Grim Reaper: HA! Nice try.



Oh, I'm sorry, Noel. Is your grandfather's death inconveniencing you??



Pavo: N-N-NOOOOOOOOOOO!
This was pretty much me the whole time. I hate hate HATE having to let my heirs go! D:



Bye Liam, you ass-kicking, ballet-dancing, bigamy-flaunting, fork-stabbing, marriage-ruining bastard. You were just too good for this world!



Noel: I wonder what's for dinner.
Pluto: LOL BYE GRANDPA!
Liam: THANKS FOR NOT GIVING A SHIT, LATERS



Oh my god, this money is definitely easing my pain. Liam left the family almost THIRTY THOUSAND DOLLARS when he died. I LOVE YOU LIAM!



Look Georgia, Liam became the ballerina you always wanted to be but failed miserably at!
Georgia: *dgafs*



Indra's finally home and she brought... Candace with her?



Indra: To celebrate Liam finally shuffling off to the depths of hell, I'm throwing a party.

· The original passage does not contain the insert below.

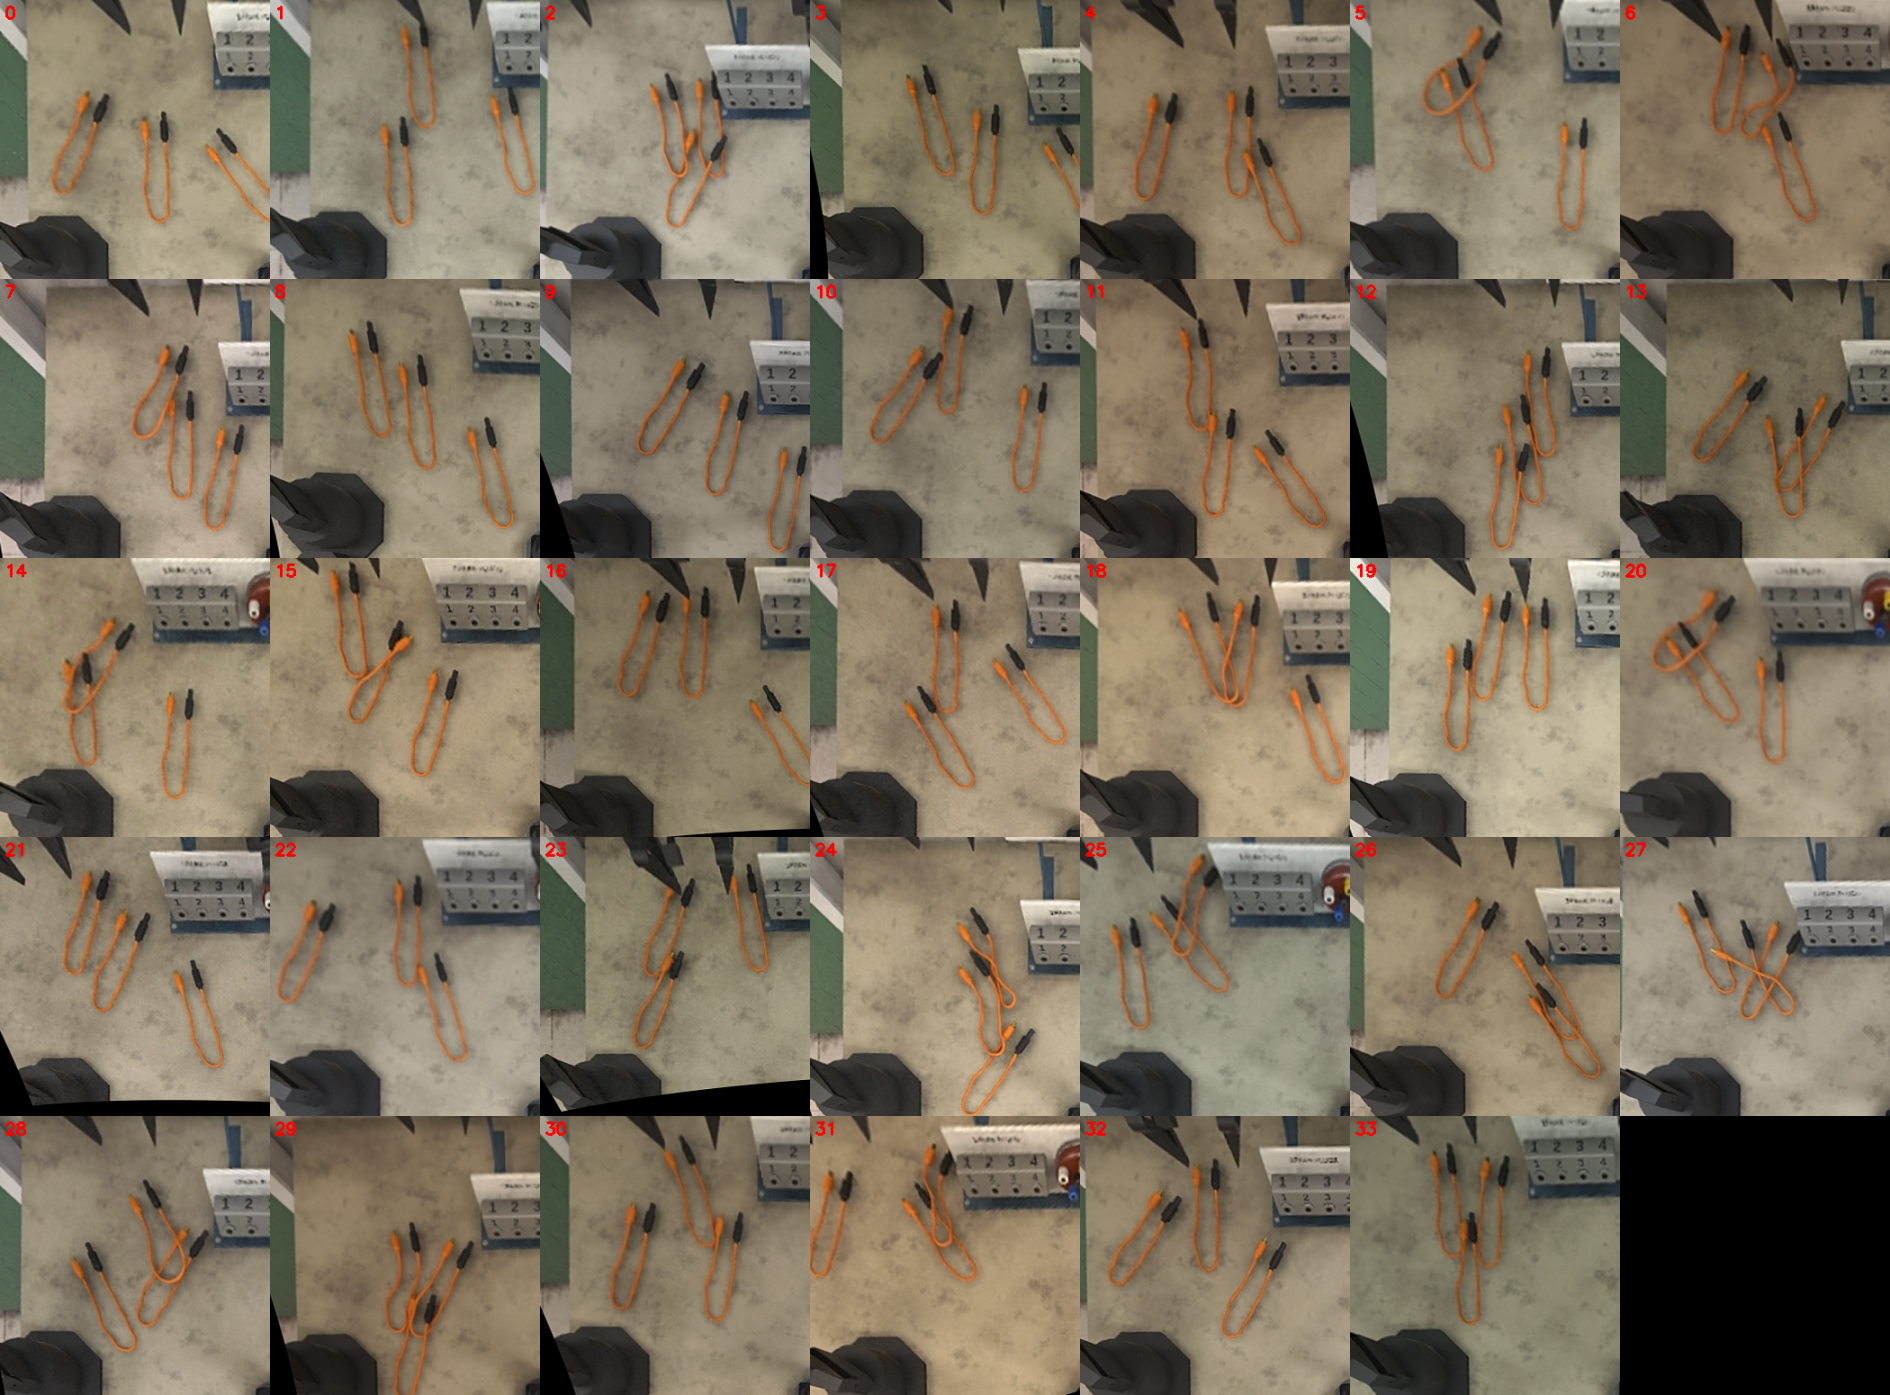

I even brought my own entertainment!
Candace: Oh, I am DONE being the butt of all your crappy clown jokes. Don't think I won't eat your brains.



Well, that's great and all, but now that Liam's dead, can you finally stop spite-sexing Frey? It's really creepy.
Indra: Nah, I think I'll just regular-sex him from now on.
WHY. WHY ARE YOU DOING THIS TO ME.



Indra: THIS IS. THE BEST DAY. OF MY LIIIIIIIFE!



Candace: This gig isn't so bad. At least they have a hot tub.
Don't you know what she was just doing in that thing?! You know what, that's it. Update's over! Everyone go home! Hot tub's closed!

-------------------------------------------

I keep reading TS4 news and... and I'm actually getting EXCITED! God help me. I really don't want to give money to EA for sims shit anymore (especially since every iteration becomes Spending $400 On Expansion Packs: The Game) but I also want to play something other than TS2 and TS3 never really got a hold of me. Thankfully it's still a year before we even see the release so that's plenty of time to talk myself into/out of buying it!